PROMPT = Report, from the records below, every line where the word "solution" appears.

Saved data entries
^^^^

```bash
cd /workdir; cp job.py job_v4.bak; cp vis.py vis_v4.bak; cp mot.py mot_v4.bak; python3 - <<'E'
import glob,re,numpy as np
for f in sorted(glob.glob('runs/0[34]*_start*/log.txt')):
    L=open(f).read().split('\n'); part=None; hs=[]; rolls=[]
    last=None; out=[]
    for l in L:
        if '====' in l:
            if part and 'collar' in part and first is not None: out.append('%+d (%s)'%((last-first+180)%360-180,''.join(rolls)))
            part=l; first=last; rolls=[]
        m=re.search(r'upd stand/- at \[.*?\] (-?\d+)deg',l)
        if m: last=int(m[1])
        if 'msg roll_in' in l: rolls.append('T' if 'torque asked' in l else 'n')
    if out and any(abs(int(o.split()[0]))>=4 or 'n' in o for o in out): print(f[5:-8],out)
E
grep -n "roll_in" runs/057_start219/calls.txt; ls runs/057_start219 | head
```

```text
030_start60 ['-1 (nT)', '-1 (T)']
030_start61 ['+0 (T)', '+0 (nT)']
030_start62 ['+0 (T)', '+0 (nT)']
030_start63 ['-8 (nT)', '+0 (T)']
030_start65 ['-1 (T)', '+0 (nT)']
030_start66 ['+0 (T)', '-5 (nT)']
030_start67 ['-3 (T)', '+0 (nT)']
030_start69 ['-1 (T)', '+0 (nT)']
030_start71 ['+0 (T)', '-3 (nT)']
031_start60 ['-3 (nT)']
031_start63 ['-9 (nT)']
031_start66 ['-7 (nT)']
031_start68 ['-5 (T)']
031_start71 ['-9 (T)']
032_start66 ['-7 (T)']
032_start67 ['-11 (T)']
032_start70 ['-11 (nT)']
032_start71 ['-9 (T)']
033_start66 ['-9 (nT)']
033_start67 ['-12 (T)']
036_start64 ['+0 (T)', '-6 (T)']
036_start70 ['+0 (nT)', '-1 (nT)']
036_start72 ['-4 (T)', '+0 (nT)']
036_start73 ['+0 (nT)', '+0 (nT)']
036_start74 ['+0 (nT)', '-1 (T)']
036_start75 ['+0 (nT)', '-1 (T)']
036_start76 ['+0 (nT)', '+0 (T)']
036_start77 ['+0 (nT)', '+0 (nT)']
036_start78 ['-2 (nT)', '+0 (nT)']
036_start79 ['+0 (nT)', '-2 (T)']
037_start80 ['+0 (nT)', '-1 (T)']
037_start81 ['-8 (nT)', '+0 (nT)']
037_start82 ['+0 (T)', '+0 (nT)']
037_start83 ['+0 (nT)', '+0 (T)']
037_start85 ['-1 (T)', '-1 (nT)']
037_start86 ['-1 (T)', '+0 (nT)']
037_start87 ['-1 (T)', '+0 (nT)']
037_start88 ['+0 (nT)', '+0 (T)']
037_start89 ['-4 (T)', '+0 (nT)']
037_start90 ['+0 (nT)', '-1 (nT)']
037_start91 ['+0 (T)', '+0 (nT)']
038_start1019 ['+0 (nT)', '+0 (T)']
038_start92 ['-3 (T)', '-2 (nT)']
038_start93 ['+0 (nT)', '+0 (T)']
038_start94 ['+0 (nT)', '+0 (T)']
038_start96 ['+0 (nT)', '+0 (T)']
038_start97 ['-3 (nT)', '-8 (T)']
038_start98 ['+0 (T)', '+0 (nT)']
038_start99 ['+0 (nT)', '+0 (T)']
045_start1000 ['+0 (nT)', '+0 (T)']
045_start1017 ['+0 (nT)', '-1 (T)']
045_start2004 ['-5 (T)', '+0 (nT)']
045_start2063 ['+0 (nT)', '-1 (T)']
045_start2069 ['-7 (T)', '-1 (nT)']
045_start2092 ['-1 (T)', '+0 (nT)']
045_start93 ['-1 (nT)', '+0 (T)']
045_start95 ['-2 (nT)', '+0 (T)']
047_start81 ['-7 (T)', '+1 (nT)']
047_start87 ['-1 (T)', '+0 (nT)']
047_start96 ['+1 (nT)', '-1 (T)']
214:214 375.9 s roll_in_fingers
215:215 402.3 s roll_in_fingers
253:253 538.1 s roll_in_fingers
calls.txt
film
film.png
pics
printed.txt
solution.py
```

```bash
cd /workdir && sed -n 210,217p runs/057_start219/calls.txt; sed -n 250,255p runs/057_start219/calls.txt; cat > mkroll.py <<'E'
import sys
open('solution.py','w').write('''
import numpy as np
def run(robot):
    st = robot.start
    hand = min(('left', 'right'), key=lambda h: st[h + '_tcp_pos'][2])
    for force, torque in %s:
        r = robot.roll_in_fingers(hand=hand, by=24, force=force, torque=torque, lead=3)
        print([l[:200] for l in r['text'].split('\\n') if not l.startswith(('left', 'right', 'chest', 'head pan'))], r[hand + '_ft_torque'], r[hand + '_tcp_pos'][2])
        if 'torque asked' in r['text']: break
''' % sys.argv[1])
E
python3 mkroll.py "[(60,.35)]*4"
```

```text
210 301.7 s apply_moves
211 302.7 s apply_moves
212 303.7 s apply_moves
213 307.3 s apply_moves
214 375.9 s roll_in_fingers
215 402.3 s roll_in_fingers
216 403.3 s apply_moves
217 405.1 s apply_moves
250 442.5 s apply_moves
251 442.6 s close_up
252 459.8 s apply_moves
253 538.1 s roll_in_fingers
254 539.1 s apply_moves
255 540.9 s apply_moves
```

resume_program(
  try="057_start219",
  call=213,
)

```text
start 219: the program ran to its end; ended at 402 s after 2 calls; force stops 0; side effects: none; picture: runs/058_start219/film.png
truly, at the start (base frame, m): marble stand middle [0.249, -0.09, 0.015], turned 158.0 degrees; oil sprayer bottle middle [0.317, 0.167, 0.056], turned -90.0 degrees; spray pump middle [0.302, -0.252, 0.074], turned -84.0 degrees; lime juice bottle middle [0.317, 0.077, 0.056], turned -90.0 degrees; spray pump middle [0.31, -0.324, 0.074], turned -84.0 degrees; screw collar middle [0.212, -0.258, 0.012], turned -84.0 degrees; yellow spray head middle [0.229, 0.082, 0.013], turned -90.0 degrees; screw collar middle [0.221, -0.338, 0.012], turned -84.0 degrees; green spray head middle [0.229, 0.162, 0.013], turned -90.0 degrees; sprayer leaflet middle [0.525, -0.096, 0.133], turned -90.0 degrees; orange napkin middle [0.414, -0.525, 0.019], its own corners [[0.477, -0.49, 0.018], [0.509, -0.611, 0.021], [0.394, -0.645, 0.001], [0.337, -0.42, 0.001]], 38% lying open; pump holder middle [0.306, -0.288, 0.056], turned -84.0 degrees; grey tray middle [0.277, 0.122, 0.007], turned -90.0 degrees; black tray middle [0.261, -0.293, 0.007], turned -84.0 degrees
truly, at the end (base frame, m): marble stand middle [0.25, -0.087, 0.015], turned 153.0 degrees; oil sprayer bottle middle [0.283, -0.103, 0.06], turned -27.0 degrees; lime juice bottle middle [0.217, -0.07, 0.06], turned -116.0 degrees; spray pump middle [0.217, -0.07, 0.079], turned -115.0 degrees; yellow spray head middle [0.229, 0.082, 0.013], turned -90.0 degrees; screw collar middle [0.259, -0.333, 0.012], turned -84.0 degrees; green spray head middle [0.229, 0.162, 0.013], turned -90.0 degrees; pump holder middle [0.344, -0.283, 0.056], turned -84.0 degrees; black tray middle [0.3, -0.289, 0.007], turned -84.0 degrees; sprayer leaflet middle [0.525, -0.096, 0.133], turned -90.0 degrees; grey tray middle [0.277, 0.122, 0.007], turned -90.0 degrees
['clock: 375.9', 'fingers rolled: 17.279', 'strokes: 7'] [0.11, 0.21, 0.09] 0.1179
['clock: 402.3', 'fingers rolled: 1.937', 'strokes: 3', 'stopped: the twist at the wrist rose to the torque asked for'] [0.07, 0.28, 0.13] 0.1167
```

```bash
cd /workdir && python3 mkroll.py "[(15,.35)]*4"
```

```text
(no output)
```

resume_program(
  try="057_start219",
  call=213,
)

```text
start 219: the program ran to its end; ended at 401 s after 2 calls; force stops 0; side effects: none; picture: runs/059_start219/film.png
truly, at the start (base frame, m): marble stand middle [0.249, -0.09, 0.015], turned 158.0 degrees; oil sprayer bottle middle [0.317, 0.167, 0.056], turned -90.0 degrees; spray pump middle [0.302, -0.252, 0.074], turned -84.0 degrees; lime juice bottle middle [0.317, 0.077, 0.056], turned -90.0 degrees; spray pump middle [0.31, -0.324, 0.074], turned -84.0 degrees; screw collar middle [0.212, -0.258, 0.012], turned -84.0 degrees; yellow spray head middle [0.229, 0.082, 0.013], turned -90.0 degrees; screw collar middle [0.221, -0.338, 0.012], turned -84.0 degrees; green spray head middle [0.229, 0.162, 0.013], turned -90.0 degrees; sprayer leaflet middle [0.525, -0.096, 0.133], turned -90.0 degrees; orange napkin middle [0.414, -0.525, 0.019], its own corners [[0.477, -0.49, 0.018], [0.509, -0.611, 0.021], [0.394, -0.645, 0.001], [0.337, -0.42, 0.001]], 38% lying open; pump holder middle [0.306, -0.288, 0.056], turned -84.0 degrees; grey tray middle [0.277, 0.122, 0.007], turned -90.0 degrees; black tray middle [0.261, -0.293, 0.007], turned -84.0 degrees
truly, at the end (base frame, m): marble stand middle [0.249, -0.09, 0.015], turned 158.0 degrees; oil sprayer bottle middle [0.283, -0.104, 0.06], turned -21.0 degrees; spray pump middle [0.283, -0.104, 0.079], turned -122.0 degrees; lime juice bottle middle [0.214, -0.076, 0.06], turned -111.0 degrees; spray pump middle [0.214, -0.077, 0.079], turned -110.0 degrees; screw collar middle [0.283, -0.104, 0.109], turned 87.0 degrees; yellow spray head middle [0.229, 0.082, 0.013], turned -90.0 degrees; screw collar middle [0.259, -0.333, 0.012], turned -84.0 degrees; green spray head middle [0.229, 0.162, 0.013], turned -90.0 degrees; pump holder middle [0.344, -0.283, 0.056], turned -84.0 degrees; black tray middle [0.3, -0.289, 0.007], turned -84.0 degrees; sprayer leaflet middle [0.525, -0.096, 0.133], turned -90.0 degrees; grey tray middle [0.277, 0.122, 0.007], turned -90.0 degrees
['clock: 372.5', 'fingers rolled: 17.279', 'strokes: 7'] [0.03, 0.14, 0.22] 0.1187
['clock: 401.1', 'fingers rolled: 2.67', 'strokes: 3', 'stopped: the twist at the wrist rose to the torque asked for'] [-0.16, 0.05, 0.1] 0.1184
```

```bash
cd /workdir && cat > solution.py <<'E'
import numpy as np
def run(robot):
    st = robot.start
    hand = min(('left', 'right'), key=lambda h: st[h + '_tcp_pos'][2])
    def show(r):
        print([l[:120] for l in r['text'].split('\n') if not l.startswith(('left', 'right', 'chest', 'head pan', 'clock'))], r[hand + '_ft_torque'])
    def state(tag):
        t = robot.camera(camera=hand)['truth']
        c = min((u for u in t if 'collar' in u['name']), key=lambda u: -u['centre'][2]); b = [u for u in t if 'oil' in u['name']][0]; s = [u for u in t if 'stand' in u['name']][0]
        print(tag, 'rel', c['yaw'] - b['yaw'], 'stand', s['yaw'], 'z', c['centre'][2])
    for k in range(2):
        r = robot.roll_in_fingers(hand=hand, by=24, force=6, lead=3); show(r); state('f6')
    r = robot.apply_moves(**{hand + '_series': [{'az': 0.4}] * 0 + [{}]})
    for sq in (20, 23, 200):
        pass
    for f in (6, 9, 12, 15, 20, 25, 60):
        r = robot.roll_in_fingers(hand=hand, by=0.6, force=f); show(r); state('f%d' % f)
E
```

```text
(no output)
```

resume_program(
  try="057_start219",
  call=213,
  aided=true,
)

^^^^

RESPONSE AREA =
solution.py
open('solution.py','w').write('''
cd /workdir && cat > solution.py <<'E'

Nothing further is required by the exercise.